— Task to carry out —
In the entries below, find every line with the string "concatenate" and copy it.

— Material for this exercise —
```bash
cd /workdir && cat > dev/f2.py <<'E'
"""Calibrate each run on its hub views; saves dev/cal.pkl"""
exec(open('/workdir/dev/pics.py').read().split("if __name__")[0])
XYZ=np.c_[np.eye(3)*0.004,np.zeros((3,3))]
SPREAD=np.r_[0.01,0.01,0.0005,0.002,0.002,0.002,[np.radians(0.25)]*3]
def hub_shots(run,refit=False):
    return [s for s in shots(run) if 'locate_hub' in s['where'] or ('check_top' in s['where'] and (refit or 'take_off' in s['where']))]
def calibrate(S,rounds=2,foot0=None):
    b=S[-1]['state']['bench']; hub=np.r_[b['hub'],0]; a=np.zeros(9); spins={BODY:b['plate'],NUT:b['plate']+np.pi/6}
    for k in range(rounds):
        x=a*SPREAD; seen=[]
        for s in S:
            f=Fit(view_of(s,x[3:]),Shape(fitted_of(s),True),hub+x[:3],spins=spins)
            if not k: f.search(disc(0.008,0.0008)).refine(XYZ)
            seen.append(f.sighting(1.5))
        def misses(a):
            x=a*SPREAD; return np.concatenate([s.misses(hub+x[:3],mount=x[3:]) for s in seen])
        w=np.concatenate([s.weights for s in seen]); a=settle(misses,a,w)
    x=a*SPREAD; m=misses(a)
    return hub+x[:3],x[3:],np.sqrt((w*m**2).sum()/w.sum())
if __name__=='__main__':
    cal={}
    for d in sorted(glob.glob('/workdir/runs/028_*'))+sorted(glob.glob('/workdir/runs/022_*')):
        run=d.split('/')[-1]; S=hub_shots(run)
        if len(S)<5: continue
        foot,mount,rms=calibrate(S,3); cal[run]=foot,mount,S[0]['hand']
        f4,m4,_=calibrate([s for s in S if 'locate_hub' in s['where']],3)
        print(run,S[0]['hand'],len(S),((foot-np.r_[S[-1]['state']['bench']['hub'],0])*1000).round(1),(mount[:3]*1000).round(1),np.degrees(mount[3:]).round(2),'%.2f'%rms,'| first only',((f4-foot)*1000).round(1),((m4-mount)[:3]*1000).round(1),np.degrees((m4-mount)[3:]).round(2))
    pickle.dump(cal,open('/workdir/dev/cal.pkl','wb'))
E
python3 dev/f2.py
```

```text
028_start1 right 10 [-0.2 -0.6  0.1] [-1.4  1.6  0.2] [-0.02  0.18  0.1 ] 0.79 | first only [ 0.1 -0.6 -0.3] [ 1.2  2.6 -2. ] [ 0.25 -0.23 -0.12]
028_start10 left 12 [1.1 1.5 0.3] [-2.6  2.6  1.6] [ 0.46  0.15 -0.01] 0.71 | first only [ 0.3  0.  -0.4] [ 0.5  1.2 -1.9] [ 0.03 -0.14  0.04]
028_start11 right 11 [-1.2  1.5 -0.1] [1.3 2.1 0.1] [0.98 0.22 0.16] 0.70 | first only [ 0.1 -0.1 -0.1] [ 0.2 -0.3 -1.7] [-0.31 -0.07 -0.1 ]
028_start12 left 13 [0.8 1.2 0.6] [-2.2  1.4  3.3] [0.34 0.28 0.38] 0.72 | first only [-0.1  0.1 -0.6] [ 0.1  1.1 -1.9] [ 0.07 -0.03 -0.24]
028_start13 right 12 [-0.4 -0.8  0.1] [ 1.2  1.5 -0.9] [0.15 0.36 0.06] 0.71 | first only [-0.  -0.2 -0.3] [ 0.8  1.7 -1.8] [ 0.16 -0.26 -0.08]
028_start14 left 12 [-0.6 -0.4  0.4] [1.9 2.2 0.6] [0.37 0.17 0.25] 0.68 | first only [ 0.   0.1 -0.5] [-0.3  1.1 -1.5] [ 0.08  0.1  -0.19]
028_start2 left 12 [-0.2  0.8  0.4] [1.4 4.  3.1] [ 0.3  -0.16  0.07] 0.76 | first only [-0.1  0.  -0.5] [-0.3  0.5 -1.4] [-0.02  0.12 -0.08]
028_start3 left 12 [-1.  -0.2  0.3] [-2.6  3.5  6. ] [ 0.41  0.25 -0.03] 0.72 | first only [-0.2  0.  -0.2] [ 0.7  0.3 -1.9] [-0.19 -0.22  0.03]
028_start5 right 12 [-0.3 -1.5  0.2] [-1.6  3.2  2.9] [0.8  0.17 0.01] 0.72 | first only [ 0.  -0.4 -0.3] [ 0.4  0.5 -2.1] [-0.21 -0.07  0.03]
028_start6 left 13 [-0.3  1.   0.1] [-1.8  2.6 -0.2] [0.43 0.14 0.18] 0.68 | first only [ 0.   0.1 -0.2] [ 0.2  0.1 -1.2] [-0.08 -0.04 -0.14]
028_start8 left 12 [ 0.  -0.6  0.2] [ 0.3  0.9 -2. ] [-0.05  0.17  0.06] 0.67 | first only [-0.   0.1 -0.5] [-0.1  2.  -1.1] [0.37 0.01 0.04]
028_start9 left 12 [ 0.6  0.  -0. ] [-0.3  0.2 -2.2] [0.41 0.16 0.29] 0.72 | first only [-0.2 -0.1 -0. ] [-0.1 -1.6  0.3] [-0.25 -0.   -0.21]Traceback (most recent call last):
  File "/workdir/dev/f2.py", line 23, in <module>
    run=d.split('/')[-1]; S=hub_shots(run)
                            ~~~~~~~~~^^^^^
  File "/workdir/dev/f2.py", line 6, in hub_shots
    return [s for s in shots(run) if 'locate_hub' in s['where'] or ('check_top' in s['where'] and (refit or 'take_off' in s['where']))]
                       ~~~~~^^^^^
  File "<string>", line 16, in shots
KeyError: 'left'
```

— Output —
            x=a*SPREAD; return np.concatenate([s.misses(hub+x[:3],mount=x[3:]) for s in seen])
        w=np.concatenate([s.weights for s in seen]); a=settle(misses,a,w)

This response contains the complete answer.